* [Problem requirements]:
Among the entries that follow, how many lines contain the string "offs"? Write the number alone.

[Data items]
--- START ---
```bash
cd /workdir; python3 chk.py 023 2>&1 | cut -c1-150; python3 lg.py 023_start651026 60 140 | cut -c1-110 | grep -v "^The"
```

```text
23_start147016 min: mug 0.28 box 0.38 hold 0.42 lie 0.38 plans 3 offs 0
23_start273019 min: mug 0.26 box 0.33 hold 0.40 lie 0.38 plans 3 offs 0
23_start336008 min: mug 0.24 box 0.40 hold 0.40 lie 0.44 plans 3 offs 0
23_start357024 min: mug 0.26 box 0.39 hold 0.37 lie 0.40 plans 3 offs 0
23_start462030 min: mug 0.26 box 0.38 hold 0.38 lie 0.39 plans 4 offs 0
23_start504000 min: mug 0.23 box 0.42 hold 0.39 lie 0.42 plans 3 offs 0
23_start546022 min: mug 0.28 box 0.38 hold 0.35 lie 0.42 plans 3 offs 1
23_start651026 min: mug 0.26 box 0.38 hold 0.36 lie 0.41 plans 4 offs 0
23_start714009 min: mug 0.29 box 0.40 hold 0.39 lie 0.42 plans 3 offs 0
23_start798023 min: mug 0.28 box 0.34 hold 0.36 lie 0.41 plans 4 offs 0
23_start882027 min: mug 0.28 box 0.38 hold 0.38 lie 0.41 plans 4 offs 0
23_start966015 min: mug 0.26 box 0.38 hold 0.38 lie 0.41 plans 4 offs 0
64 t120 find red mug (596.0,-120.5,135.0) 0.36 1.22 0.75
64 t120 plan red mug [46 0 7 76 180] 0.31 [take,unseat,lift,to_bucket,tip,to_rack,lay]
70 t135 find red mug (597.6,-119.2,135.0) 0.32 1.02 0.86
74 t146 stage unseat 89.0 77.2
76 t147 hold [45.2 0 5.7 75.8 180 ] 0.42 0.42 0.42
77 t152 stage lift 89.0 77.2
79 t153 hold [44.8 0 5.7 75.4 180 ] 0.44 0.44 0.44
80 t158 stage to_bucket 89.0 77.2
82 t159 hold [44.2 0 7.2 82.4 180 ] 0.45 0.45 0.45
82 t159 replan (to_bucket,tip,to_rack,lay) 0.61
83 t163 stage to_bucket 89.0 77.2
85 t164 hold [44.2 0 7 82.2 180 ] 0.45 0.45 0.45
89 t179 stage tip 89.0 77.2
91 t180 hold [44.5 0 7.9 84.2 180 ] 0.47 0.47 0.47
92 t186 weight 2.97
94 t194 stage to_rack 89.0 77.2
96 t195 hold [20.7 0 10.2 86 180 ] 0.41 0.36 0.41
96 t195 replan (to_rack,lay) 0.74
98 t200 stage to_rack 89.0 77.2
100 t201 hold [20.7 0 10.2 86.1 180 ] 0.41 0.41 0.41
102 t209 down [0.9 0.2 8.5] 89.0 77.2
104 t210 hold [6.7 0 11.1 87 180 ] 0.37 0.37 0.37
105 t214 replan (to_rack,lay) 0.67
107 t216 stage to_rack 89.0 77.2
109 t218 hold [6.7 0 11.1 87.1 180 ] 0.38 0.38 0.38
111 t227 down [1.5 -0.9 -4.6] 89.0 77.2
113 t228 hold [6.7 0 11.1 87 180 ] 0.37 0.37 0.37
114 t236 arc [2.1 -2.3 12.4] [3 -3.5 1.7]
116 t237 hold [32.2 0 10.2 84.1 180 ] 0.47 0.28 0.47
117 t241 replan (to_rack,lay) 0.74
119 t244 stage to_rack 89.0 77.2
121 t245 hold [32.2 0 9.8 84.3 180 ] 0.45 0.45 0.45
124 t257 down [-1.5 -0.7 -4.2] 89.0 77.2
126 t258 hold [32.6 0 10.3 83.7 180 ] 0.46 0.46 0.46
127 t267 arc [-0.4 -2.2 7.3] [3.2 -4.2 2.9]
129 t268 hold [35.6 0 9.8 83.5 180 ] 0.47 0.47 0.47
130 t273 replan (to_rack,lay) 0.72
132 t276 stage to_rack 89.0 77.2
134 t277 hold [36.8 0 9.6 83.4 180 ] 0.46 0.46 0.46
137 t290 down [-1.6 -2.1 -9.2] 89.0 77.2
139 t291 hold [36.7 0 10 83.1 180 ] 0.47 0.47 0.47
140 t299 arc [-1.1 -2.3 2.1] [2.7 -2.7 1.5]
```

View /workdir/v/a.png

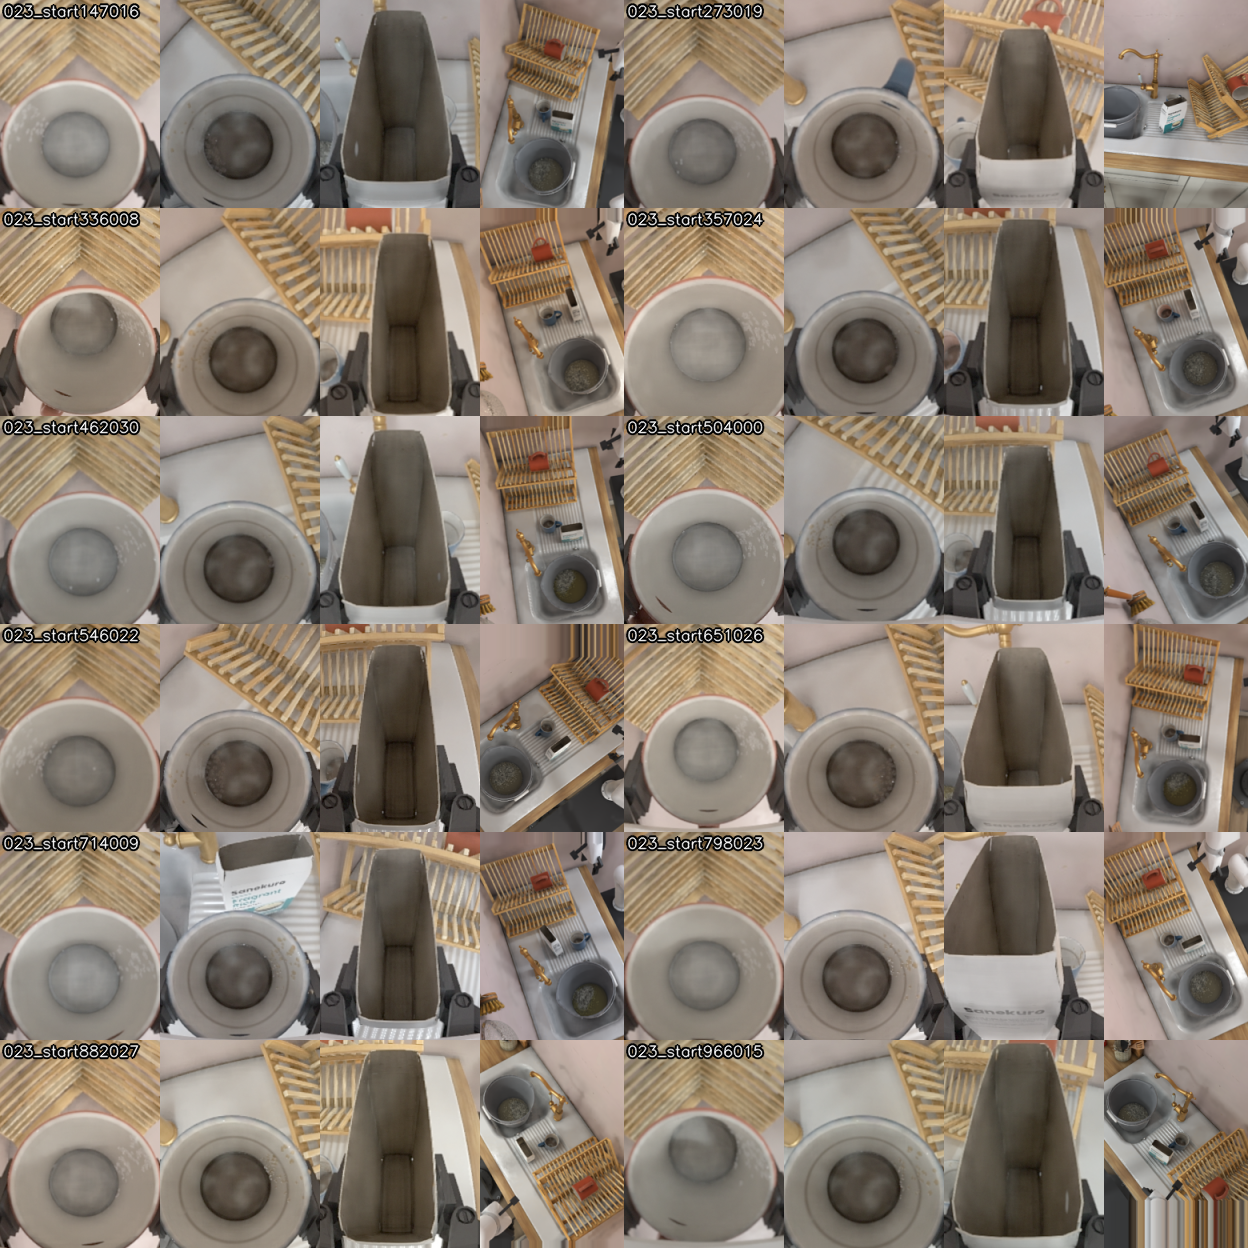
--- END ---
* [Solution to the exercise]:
12